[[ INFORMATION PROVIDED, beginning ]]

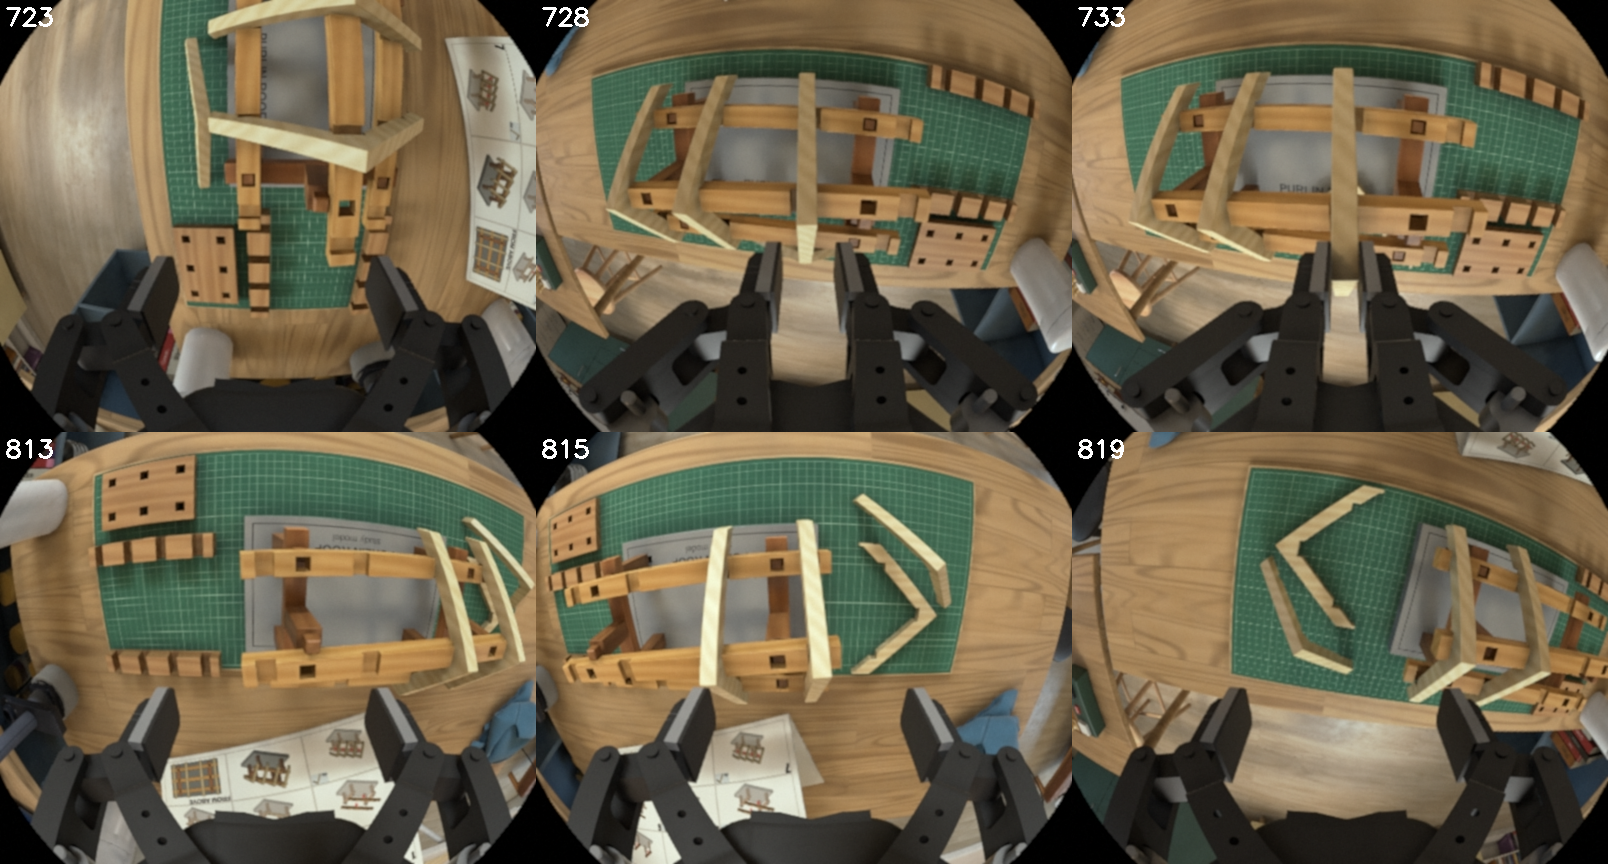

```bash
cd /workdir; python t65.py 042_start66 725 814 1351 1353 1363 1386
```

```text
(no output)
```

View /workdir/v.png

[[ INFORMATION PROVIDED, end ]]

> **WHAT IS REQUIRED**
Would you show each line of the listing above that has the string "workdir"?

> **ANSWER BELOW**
cd /workdir; python t65.py 042_start66 725 814 1351 1353 1363 1386
View /workdir/v.png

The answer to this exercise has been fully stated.